Tom entra a la sala de control y se queda helado al ver la pantalla que está mirando Tyrone. El guardia de seguridad se está mordiendo las uñas de la mano derecha de forma compulsiva, sin despegar la vista de la pantalla. La imagen es una de las cámaras de seguridad de la verja. Aplastándose unos a otros contra ella, tendiendo sus manos hacia el interior, abriendo y cerrando las bocas y seguramente gruñéndole a la luna, Tom puede ver que hay más de cien personas ahí fuera.
Por un momento, tan pequeño que si pestañeas te lo pierdes, Tom flaquea.
—Clay está ahí fuera —murmura Tyrone, sin sacar su dedo índice de la boca y señalando con la otra mano un punto en la pantalla.
—Ty, ¿estás bien?
El guardia mira a Tom y asiente con la cabeza. Aunque es evidente que no está bien, pero Tom no tiene tiempo de lidiar con eso. Agarra al guardia del brazo y le obliga a levantarse.
—Necesito que te centres, Tyrone.
—Sí, sí, sí. Estoy aquí. Sólo es que… no sé. Ver a Clay ha sido…
—Perturbador —termina la frase Tom, y Tyrone asiente—. Ya lo sé, pero necesitamos ser fuertes. Lo entiendes, ¿verdad?
—Cla… claro.
—Sígueme, Ty.
Tom sale de la garita. Tyrone le sigue, pero cuando ve a Tom dirigirse hacia la verja, se detiene, incapaz de seguir andando.

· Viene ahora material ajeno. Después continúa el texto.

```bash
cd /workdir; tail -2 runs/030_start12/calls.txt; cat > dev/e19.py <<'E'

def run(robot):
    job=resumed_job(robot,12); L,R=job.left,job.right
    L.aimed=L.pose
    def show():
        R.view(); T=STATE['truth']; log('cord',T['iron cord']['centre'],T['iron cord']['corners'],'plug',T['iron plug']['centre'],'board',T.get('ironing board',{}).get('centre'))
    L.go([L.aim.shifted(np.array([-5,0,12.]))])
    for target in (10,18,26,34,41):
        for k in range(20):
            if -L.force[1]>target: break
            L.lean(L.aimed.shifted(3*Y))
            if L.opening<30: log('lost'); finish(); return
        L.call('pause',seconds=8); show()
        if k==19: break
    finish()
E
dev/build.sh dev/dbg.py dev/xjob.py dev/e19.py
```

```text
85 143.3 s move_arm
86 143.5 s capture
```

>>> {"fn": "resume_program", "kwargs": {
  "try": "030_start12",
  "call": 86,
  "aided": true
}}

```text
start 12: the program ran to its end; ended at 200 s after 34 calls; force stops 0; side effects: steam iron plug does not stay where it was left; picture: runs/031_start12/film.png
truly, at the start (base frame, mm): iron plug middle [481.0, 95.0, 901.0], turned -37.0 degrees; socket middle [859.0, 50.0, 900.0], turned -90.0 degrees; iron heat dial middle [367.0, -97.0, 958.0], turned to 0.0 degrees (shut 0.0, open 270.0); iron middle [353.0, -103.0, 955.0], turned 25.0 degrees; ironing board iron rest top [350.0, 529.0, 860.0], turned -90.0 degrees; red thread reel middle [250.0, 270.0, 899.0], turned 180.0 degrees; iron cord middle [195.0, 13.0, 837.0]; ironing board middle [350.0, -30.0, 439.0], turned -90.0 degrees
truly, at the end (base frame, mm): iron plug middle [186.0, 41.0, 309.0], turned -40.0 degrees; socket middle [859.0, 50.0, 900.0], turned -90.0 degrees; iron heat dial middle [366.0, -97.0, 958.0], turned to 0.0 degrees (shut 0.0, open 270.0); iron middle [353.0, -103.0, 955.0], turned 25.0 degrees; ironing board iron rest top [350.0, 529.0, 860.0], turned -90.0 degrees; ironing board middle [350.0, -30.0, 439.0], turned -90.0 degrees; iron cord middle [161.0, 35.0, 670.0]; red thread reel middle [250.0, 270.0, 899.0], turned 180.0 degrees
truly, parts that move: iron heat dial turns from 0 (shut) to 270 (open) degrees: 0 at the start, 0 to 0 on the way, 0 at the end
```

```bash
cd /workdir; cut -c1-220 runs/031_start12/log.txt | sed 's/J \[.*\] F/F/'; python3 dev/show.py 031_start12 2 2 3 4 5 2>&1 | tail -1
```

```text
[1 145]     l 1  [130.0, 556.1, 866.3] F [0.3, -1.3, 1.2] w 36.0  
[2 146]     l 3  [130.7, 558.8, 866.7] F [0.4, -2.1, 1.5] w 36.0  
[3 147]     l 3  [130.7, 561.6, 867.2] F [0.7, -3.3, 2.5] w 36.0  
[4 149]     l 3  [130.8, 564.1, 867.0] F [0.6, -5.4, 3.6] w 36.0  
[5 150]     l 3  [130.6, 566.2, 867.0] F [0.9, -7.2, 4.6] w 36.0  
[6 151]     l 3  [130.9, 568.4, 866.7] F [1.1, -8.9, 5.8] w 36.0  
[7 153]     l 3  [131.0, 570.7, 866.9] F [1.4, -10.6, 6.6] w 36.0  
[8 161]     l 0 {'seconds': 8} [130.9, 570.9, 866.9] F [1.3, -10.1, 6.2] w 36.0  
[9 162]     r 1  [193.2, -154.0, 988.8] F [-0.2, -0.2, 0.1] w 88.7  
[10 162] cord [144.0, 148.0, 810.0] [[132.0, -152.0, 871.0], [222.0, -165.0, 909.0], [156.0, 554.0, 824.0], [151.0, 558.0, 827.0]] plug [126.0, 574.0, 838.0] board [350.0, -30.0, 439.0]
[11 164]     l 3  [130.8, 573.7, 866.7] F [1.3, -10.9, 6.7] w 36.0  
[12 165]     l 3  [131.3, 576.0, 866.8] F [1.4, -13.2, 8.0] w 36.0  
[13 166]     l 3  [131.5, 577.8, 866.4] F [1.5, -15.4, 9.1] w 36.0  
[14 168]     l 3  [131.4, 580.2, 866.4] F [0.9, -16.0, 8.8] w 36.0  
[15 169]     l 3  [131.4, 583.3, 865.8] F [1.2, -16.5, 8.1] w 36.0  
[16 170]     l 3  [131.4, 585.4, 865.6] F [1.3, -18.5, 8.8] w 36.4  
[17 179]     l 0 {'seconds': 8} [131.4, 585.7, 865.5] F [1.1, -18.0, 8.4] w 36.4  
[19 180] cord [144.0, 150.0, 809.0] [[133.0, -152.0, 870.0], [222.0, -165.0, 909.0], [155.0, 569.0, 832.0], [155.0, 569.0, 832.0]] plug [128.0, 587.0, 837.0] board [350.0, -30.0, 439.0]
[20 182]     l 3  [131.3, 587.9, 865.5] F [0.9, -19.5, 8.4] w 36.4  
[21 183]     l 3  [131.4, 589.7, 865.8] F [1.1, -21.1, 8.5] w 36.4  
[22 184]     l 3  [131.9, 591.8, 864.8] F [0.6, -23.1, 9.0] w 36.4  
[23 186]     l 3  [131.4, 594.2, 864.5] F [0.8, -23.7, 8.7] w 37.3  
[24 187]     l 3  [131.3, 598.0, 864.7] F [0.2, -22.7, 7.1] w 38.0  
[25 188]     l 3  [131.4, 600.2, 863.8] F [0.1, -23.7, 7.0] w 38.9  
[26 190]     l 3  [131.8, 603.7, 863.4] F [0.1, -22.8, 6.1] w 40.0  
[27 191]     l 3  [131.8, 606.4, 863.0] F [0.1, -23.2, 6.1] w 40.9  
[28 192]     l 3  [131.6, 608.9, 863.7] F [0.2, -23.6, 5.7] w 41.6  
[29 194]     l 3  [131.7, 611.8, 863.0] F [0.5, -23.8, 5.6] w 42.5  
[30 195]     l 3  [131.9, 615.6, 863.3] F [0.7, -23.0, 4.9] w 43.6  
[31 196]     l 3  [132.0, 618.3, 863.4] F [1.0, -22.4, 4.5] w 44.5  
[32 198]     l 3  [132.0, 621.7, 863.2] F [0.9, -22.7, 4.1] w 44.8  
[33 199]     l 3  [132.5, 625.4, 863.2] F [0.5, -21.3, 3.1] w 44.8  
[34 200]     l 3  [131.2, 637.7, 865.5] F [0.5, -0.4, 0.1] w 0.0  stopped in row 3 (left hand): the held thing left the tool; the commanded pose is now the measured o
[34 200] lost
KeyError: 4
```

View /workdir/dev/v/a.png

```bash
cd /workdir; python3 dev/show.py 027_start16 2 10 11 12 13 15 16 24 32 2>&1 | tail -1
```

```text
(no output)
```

Tom se gira y le mira.
—No puedo —murmura el guardia, bajando la vista.
Tom se acerca a él y le pone la mano en el hombro, tranquilizador.
—No pueden hacernos nada, Tyrone.
—Se emocionan cuando nos acercamos, Tom.
Tom asiente, aunque en realidad no sabe a lo que se refiere Tyrone. Con suavidad, pero con firmeza, empuja a Tyrone para que le acompañe y finalmente el guardia empieza a mover las piernas. Caminan hasta la puerta del conductor del Land Rover, y Tom entiende lo que quiso decir Tyrone. Los zombies se excitan cuando ellos se acercan, empujan con más rabia, gruñen más alto, incluso abren y cierran la boca con más fuerza, y Tom puede oír sus dientes chocando entre sí. A su lado, Tyrone está temblando, pero la mano de Tom es firme y le impide darse la vuelta.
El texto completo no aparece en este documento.